1. Teppen. It’s on Sukhumvit Soi 61, about 50 m from the entrance to the soi, on the right hand side right before you reach Park Lane (one of the neighborhood’s many, many community malls). It looks like a house and there’s not really any visible sign from the road, so it can be tricky to find. Basically, Teppen is an izakaya masquerading as some sort of sushi bar. The real stars here — aside from the “sushi” chefs who put on a “salmon show” where they race to fillet a salmon each, while shirtless — are the different types of sake on offer, which are numerous and delicious. So delicious, in fact, that my friend passed out in the bathroom here after maybe one too many. Please do not do this. I want to be able to dine here for many months to come.

Seared tuna at Teppen

Seared tuna at Teppen

2. Gai Thong. Located on Sena Nikom 1 Road, near Phaholyothin (02-579-3898), this place isn’t really that easy to get to for Sukhumvit dwellers like me. However, this unassuming little restaurant with the type of atmosphere that translates into “Isaan diner” is worth taking the trip. What I like about this place is, essentially, the chicken: a combination of both juicy and meaty — something you don’t see much in tandem anymore. What is this craze for dry, mealy gai yang (grilled chicken)? Is this something akin to the Bangkokian fondness for the candy-sweet som tum (grated papaya salad) that will inevitably accompany it? Are cottonmouth and sugary sweetness supposed to complement each other somehow? I don’t get Isaan restaurants in Bangkok nowadays.

Gai Thong's grilled chicken

Gai Thong’s grilled chicken

Incidentally, the som tum here is too sweet, too. I think I am doomed to wandering an infinite number of dusty Bangkok streets, eternally in search of a good som tum that doesn’t come straight from the top of a cart.
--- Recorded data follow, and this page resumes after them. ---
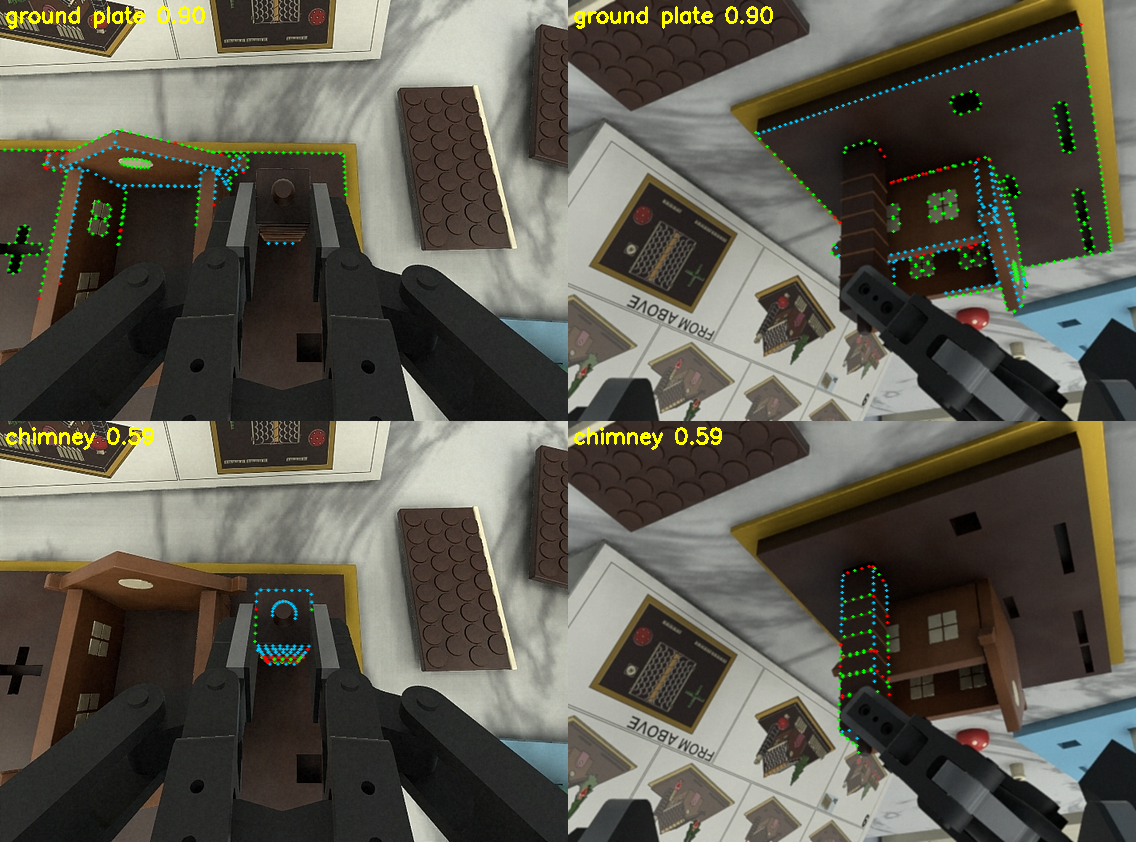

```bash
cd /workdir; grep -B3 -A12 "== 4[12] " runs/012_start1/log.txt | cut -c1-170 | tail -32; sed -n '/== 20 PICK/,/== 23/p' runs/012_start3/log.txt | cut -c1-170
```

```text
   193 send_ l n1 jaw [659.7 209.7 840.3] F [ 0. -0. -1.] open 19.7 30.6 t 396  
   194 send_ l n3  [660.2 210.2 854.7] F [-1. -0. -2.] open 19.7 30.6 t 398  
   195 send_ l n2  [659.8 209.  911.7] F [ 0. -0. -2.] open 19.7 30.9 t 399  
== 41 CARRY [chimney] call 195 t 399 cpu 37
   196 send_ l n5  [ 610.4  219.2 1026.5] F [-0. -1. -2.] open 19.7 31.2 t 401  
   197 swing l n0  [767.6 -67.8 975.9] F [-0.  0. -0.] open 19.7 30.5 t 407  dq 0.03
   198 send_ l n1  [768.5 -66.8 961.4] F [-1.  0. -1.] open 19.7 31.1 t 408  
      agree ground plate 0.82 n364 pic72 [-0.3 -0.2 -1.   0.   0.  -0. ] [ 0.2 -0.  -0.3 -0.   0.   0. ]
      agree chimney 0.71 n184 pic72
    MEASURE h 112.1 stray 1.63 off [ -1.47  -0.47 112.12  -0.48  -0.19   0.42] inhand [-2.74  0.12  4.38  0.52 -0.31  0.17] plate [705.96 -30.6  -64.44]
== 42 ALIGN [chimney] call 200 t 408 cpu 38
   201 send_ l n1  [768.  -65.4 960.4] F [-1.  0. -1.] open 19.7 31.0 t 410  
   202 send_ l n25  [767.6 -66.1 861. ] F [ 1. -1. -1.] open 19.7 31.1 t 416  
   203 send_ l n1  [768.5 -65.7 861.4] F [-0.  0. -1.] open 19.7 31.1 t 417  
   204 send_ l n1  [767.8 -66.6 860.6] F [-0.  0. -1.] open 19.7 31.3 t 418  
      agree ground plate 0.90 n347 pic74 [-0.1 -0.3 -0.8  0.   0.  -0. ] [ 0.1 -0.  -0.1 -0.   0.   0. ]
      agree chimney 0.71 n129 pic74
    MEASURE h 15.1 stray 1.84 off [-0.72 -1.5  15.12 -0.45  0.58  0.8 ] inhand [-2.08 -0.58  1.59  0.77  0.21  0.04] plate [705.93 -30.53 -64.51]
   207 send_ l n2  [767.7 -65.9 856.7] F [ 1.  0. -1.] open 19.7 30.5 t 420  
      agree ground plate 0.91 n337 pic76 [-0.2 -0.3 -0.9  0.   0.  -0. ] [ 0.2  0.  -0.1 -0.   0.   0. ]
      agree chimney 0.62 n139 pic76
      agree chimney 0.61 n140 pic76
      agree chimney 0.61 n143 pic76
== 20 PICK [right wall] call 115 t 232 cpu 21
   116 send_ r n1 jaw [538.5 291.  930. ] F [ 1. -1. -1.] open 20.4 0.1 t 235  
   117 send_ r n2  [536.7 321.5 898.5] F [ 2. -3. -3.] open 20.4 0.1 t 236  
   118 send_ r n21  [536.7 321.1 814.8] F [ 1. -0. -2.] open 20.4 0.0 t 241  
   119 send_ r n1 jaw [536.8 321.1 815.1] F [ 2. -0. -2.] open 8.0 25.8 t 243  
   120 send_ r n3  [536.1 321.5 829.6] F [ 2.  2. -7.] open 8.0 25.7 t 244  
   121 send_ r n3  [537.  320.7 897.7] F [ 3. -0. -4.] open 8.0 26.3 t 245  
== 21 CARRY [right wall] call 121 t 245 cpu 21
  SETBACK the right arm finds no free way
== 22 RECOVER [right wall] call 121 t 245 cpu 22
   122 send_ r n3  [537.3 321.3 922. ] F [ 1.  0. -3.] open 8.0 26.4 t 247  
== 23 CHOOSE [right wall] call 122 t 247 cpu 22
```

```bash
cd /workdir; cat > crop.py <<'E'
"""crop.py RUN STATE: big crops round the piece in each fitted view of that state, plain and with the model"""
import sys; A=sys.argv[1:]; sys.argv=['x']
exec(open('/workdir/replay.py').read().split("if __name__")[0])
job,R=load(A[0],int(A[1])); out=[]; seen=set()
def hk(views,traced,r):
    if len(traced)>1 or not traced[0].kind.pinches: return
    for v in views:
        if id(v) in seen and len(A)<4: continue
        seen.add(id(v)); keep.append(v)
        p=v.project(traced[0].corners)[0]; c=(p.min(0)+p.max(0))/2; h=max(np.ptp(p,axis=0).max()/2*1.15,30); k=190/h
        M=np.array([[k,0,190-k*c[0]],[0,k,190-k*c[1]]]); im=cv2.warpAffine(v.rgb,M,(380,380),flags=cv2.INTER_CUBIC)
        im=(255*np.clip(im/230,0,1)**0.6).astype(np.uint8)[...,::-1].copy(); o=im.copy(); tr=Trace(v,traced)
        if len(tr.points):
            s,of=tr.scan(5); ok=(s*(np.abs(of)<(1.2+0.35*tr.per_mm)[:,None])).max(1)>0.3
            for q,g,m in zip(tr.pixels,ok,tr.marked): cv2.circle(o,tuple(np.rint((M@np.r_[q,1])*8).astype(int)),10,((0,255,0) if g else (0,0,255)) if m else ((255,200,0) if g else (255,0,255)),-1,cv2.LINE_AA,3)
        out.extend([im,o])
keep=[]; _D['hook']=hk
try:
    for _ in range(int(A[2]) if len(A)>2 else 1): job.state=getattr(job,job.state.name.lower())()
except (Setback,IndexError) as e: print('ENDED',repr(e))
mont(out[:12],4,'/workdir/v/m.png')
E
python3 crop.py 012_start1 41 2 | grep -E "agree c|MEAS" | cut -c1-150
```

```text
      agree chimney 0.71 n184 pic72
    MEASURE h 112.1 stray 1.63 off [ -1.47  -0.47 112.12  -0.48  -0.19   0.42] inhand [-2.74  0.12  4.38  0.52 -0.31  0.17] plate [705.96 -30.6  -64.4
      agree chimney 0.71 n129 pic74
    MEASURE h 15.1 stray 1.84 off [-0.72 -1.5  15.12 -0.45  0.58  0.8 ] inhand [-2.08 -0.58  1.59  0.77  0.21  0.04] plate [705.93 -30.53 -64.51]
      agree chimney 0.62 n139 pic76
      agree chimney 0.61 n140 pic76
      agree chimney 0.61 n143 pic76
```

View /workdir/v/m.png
3. Places you’ve already heard about. If you have been anywhere in Bangkok lately, you have probably already heard of Appia and Opposite Mess Hall. These restaurants have only opened up in the past year! That is how quickly time flies. And then we all die. What was I saying before? …

So, what do I love about these places? Well, let me tell you guyz one thing for starters: I love artichokes. Marry me, artichokes. And Appia’s deep-fried artichokes (carciofi alla giudea) = one of my favorite foods in the world + the only place in the city that serves them. Also, co-owner Jarrett Wrisley is one of the best front of the house guys in the city. I’ve said this before, but I don’t try to say this too often because I suspect he suspects I may be trying to stalk him. <cue uncomfortable laughter>.

So, let me tell you another thing. I don’t really like chocolate all that much. No, seriously. I know this invalidates all the opinions I have spouted on this website previously, and that no one will ever listen to me anymore, and I will be alone forever. That is sad, but, I am all about The Truth. Except when it comes to the freaking Marou chocolate tart at Opposite Mess Hall. Marou is a chocolate maker from Vietnam who grows and processes its own chocolate. The fruits of its labors are then brought to Bangkok, where they are baked into a pie crust and somehow morph into food for the gods.

OMH's Marou chocolate tart

OMH’s Marou chocolate tart

Opposite Mess Hall has other great dishes too, and seasonal specials like yada yada yada. I am sure they are good. I don’t know. All I can think about is this tart, which is a shame, because I prayed at the Erawan Shrine and promised to give up desserts FOR THE REST OF MY LIFE. So I don’t go into Opposite much, just in case this tart tempts me into straying. This is my life now, people. But in spite of this stupid silly vow, I still have a lot to be thankful for. Like pictures of chocolate tarts.